After closing within one, Wailuku produced a few more highlights in a summer filled with them in its final at-bat. Gabriel Laloulu smashed a long double off the center field wall, leading off the inning and went to third on Kolten Magno’s well-placed bunt up the third-base line.

Laloulu just missed hitting a game-tying home run by a few feet. Calo, though, came back strong and collected his fourth strikeout in 2 2/3 scoreless innings of relief. Jet Pontes then hit a grounder to second and hustled as fast as he could but Chase Anderson’s throw beat him by a few steps.

The all-star season was over, but it was a season the team and its fans will never forget. Wailuku built on its stellar Little League tradition, defeated a powerful California team for the West Region championship, won two Series games and finished fourth in the country.
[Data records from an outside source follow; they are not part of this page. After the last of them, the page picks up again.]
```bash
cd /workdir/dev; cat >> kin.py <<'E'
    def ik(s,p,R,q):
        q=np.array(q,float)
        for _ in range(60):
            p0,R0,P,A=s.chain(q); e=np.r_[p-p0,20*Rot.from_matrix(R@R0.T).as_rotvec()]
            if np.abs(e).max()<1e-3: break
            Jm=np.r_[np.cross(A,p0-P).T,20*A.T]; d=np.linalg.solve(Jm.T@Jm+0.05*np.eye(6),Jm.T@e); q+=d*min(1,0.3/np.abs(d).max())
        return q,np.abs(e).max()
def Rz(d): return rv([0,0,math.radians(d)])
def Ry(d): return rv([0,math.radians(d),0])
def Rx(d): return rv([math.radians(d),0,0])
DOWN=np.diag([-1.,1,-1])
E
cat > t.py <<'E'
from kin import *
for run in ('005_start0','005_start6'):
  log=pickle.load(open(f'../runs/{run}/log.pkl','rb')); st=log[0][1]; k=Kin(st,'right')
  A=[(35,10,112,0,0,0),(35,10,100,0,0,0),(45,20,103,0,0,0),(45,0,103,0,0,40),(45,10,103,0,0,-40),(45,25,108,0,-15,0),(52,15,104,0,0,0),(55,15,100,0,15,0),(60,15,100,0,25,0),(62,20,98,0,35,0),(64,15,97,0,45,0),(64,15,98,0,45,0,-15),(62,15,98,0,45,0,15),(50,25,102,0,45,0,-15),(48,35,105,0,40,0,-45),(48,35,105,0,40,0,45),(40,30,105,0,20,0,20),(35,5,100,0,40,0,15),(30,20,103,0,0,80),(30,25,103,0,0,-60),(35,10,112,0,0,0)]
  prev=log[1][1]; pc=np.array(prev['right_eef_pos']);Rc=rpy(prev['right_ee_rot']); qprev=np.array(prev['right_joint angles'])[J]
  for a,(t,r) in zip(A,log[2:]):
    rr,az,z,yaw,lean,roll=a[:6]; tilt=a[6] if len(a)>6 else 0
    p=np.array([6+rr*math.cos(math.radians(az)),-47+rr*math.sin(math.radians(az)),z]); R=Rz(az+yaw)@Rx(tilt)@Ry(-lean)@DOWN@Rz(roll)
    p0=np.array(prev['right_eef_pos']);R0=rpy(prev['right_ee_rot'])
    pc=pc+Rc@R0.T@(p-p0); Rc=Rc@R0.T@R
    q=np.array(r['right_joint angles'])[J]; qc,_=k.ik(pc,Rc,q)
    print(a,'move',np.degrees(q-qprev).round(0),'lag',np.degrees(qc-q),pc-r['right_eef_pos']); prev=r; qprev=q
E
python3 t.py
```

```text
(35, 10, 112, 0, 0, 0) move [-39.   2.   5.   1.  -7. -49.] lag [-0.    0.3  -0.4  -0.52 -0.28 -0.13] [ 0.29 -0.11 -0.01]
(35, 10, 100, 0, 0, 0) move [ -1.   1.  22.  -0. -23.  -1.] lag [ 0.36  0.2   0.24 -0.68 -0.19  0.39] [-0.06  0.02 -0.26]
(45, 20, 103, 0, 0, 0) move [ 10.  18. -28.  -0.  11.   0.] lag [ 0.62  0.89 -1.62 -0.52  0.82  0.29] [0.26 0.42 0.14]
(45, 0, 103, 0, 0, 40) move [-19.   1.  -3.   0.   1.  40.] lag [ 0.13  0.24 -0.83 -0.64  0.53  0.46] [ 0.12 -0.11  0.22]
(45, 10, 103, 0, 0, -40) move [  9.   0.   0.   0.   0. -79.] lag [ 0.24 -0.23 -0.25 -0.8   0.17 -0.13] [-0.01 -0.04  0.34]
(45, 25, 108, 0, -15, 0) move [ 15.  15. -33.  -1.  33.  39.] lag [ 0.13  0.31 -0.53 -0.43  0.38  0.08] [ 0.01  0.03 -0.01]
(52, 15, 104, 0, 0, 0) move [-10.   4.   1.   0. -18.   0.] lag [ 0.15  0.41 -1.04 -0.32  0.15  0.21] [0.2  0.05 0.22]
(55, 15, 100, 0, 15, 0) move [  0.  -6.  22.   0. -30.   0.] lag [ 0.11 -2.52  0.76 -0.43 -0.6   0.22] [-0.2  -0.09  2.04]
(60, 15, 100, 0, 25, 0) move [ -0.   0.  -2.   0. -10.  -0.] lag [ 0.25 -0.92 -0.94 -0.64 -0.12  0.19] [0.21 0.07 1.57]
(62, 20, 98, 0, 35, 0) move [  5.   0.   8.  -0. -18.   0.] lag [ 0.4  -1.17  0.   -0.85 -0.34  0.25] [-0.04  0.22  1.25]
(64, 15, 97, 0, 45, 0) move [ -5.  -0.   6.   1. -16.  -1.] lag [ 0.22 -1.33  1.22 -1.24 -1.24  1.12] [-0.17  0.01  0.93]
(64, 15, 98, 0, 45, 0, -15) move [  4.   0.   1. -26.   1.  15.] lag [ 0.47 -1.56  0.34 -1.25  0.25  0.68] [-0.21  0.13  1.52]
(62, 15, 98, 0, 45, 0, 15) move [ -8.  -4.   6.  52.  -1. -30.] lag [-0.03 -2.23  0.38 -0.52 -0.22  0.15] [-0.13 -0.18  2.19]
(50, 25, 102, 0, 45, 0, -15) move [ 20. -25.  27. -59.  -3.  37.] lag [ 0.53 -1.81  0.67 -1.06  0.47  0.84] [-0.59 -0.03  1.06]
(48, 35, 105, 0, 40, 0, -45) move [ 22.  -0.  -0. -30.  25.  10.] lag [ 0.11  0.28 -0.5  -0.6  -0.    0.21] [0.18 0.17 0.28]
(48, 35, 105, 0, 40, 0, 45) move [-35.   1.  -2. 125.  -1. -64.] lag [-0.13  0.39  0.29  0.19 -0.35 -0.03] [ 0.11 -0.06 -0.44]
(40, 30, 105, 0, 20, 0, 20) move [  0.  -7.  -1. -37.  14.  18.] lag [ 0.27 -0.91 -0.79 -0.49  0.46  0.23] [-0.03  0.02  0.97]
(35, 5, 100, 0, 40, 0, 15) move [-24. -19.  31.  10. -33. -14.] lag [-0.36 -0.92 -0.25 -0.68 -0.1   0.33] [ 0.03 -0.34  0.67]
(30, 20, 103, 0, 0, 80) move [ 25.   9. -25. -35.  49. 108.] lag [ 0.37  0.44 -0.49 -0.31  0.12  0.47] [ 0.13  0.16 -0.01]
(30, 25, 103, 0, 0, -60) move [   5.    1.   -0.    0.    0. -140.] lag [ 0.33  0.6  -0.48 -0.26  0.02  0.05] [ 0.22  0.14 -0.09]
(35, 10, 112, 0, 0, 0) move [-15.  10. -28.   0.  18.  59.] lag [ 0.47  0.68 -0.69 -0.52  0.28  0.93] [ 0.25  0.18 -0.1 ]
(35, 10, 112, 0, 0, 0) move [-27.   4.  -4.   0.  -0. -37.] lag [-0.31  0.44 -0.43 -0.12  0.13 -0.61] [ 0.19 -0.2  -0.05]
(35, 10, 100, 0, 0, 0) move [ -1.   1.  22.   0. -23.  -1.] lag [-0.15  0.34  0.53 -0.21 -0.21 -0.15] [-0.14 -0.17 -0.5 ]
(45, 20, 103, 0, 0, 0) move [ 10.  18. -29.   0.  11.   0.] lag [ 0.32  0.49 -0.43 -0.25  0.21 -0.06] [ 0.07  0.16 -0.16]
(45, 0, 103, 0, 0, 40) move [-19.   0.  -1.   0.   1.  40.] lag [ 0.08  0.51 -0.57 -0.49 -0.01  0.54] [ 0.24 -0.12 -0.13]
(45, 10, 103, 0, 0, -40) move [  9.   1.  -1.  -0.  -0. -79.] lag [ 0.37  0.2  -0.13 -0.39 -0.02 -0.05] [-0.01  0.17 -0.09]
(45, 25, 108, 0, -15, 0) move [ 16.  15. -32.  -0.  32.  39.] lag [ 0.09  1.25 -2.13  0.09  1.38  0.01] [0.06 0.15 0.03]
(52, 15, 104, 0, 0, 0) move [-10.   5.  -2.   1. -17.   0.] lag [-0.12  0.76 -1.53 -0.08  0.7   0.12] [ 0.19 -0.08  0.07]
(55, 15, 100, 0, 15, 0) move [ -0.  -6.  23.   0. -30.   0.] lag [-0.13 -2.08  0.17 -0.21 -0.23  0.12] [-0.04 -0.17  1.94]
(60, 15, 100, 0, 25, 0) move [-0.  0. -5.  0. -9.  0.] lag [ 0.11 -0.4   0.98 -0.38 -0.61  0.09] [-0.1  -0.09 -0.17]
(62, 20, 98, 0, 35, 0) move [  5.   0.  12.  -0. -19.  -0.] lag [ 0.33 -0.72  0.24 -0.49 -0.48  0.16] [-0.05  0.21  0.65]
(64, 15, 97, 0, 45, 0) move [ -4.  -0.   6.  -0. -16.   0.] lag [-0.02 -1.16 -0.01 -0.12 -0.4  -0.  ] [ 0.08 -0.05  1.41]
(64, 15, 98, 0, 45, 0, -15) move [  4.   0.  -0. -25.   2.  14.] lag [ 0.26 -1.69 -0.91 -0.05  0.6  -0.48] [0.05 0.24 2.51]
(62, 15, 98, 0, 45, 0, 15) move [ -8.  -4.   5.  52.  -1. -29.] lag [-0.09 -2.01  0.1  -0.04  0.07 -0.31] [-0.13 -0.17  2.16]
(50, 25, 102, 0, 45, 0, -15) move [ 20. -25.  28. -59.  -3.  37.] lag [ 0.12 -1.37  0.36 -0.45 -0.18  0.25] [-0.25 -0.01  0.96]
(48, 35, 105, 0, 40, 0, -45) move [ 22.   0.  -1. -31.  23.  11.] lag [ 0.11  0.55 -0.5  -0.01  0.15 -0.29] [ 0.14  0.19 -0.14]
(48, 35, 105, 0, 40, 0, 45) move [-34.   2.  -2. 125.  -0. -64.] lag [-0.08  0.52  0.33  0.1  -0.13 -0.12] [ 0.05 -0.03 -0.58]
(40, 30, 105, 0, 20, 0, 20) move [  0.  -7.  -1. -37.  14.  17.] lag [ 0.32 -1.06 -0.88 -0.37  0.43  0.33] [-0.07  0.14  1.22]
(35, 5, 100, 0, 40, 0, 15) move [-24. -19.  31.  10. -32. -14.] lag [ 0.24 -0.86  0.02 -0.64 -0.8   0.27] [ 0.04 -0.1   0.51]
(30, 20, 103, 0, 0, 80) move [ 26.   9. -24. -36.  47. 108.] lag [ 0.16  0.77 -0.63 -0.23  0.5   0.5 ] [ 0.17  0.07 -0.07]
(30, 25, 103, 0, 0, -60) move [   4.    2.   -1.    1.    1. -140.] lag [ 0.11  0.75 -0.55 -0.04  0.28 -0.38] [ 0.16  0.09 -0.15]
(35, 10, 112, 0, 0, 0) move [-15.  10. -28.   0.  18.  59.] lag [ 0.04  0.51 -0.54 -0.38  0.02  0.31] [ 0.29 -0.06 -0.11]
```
The tears shed afterward will dry. The memories this team made will last a lifetime.

“(I’ll remember) the overall experience. This is the highest level you can get for Little League,” Bolduc said. “The way the tournament is run, the city … I don’t know what the word is, whether it’s magical or inspirational. Whatever it is, they really rally around the youth and to me that is just amazing. They made every kid feel like a Major Leaguer and I think that’s unbelievable.”

Wailuku started staging what felt like an unbelievable comeback in the fourth inning. Florida scored a run in the first inning, two in the second and went ahead, 4-0 on Garrett Rohozen’s third-inning home run. Hayden Takahashi, Kamalei Leynes-Santos and Matthew Yang, however, delivered gutsy pitching performances and kept Florida from blowing things open. So did third baseman Brextyn Kamaha’o Hong who made a series of super plays which ended innings.

And after being held to one hit through three innings, Wailuku came alive in the fourth. Leynes-Santos hit a lead-off single and Pontes a one-out single. Pontes was the first of five straight players who reached base as Wailuku came charging back.

Gauge Pacheco nearly homered a batter later, driving an RBI double off the left field wall. An error produced another run and Yang’s RBI single made it, 4-3.

“In baseball you have to have that one spark. That inning we got a walk, we strung together a few hits, got the pitcher a little rattled. That’s the game,” Bolduc said. “You have to have that spark. We had it that inning, we just fell one run short.”

Calo entered with it 4-3 and the bases loaded. He quickly put out the fire, collecting two straight strikeouts on full counts. He delivered under pressure again in the sixth, throwing 2 2/3 innings of scoreless baseball and fanning four.

“We put him (Calo) in some tough spots and he got out of it for us,” Florida manager Jonathan Anderson said. “This kid is the real deal, I can tell you that.”

Yang capped that fourth inning rally with his latest clutch hit and put together a fantastic Series. Yang hit safely in all four games, shined at catcher and also threw two scoreless innings against Florida.

“Matthew Yang probably is one of the MVPs of the tournament. He’s got a bunch of key hits,” Bolduc said. “You didn’t see him pitch this whole tournament and he came in and pitched two shut down innings. He’s awesome. He’s got a bright future ahead of him.”

Based on what they did this summer so do all his teammates.